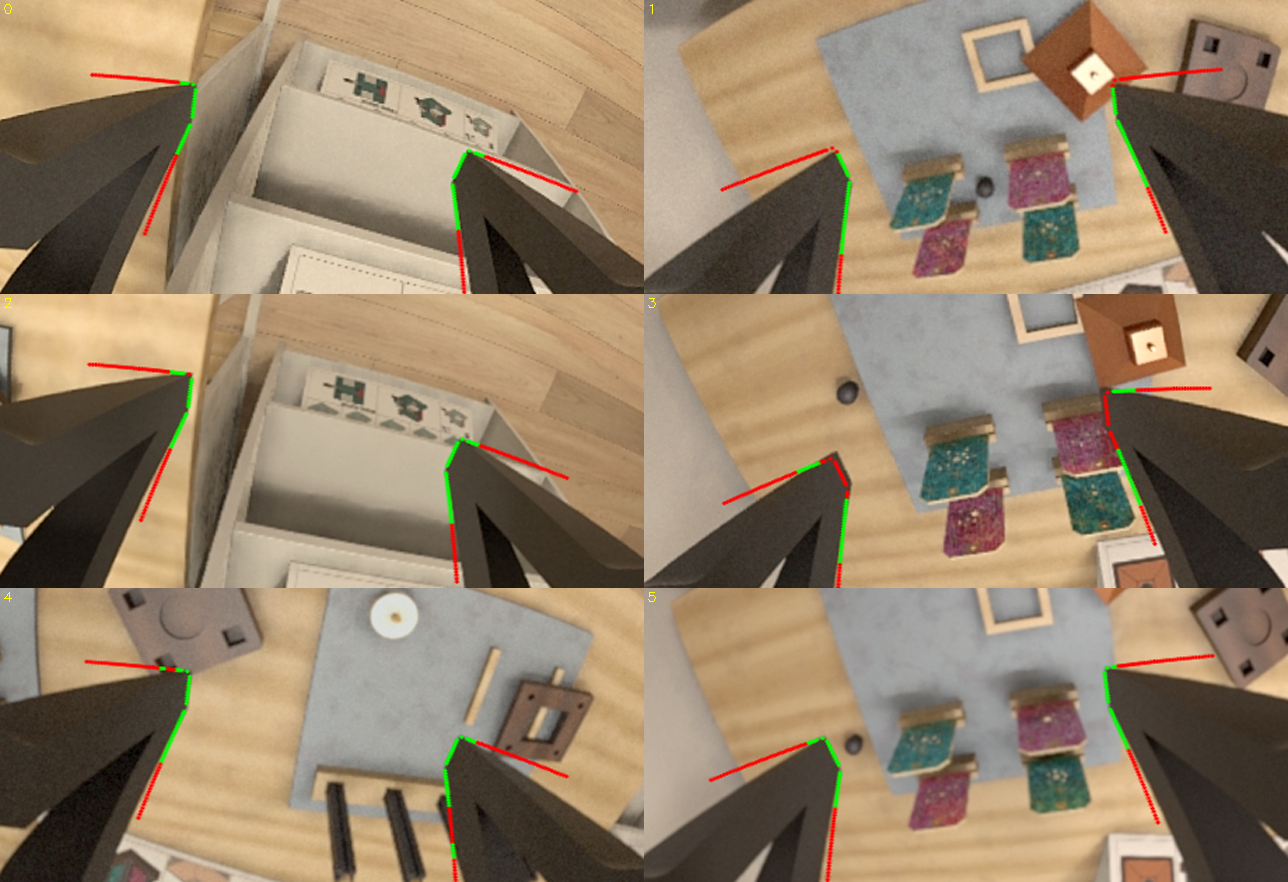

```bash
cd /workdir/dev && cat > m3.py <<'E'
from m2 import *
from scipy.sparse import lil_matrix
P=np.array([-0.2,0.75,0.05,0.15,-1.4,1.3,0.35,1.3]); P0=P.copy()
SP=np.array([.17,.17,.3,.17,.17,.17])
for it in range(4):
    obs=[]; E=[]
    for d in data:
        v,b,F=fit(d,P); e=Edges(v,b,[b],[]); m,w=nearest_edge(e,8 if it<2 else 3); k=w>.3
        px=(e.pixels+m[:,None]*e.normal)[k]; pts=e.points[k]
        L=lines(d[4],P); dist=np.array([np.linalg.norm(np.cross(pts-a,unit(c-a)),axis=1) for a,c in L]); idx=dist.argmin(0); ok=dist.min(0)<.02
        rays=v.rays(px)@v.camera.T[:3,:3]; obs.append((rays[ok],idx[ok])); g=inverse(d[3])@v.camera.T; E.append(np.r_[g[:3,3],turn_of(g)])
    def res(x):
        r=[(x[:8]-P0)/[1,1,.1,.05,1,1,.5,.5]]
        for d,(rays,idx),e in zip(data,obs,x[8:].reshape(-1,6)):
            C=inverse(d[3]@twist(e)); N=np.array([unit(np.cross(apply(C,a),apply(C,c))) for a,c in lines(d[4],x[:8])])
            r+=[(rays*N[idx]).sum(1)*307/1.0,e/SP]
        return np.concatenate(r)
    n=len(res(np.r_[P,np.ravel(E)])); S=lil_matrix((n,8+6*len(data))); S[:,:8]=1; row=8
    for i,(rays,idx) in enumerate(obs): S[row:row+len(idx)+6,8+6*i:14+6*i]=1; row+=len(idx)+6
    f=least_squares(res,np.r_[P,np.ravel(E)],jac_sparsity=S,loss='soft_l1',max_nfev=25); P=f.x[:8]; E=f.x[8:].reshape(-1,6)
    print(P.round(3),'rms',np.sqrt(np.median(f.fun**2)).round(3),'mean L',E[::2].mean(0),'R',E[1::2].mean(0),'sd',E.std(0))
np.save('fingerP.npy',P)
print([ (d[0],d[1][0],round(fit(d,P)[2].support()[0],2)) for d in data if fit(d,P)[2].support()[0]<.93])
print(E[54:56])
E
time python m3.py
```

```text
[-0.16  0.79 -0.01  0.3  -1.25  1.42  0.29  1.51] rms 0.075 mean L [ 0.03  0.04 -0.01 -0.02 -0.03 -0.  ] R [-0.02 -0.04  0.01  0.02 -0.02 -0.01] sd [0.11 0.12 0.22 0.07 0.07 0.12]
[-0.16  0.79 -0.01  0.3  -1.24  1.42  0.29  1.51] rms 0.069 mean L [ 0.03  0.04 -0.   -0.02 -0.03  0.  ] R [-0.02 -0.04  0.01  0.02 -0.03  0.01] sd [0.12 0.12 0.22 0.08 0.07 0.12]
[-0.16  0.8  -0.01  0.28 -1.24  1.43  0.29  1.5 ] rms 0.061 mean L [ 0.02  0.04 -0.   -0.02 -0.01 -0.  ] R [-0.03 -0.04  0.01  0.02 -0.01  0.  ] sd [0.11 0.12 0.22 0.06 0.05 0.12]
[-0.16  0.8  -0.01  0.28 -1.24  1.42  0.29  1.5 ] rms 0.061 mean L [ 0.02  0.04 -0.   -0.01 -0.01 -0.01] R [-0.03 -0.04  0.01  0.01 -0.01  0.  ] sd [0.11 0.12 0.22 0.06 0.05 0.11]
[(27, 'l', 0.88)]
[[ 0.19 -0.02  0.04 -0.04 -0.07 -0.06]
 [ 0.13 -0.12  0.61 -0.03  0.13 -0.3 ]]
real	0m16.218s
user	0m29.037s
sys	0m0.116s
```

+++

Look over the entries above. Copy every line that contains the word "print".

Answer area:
    print(P.round(3),'rms',np.sqrt(np.median(f.fun**2)).round(3),'mean L',E[::2].mean(0),'R',E[1::2].mean(0),'sd',E.std(0))
print([ (d[0],d[1][0],round(fit(d,P)[2].support()[0],2)) for d in data if fit(d,P)[2].support()[0]<.93])
print(E[54:56])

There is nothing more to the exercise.